* Posts by bgregg

4 publicly visible posts • joined 11 Jun 2015

Linux kernel's eBPF feature put to unexpected new uses

bgregg

Re: Why is this thing named after the BPF?

I think the real answer why it's called BPF or eBPF is that it's a technology created by a bunch of kernel engineers with no involvement from professional tech marketing, who would have given it a better name long ago. I'm not a marketing professional, but sure, it would be better called the "Kernel Execution Environment" (KEE). Wait, it can be user space too. How about the "BPF Execution Environment" or BEE for short. We already have a bee as the mascot! And the "BPF" part is a name and not an acronym. I'm joking as what it really needs not a kernel engineer to come up with a better name. :-)

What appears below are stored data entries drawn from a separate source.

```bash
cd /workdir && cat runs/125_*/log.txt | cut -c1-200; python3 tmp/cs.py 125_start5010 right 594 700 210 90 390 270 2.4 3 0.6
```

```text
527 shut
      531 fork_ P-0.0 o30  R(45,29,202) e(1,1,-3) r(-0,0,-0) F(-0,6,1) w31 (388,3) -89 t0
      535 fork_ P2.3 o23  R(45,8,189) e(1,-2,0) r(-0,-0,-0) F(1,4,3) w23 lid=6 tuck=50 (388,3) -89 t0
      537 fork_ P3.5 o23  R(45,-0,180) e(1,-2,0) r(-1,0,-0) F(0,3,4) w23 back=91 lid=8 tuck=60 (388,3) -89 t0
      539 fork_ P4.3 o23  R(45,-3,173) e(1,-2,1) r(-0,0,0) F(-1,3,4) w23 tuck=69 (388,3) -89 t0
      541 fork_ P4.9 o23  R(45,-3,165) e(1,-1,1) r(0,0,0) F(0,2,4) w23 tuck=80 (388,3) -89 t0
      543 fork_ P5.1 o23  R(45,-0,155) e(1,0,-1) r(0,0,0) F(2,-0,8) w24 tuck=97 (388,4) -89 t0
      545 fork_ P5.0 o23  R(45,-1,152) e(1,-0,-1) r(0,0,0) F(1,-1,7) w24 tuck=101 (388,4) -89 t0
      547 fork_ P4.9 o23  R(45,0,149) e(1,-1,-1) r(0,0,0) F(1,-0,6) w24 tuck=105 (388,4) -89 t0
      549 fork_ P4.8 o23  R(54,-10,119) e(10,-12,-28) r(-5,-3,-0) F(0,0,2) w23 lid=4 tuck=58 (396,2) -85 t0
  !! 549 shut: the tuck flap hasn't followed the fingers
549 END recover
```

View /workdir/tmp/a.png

It does come from BPF, which was implemented using a VM. eBPF extended it.

What's your source about it being designed and built with Lennart? I've been involved in eBPF from the beginning (2014) and have not run into him regarding BPF at all. However, I'm sure by now (2022) he's commented on it, since it's taking over Linux and everyone has run into it by now.

Microsoft embraces Linux kernel's eBPF super-tool, extends it for Windows

bgregg

Re: hope I'm missing something here

1) I'm a major BPF contributor (tracing) and have worked on eBPF since 2014, and Lennart's name hasn't come up. I don't know where you're getting your information from.

2) BPF is a generic sandbox. Like JavaScript. Hence presenting an instruction set. Don't worry, it gets compiled into machine code, so it isn't slow. It provides a way to build kernel solutions that are safe for people to run (and many already are, in production). In simple terms: if you're a Windows user, it's the difference between downloading and running a .exe vs visiting a website with JavaScript. Huge difference, right?

Microsoft to Linux users: Explain yourself

bgregg

Not another sar clone

The list of metrics is useful, but not novel (mostly the standard sar stuff, with a few extra guest metrics), and certainly not what I'd call pain points. Pain points include making the Linux tracers easier to use by a wider population (eg, the built-in ftrace & perf_events, the currently-being-integrated eBPF, and all the other add-ons like SystemTap and LTTng). These fall more into analysis than monitoring, but a good tool will do both.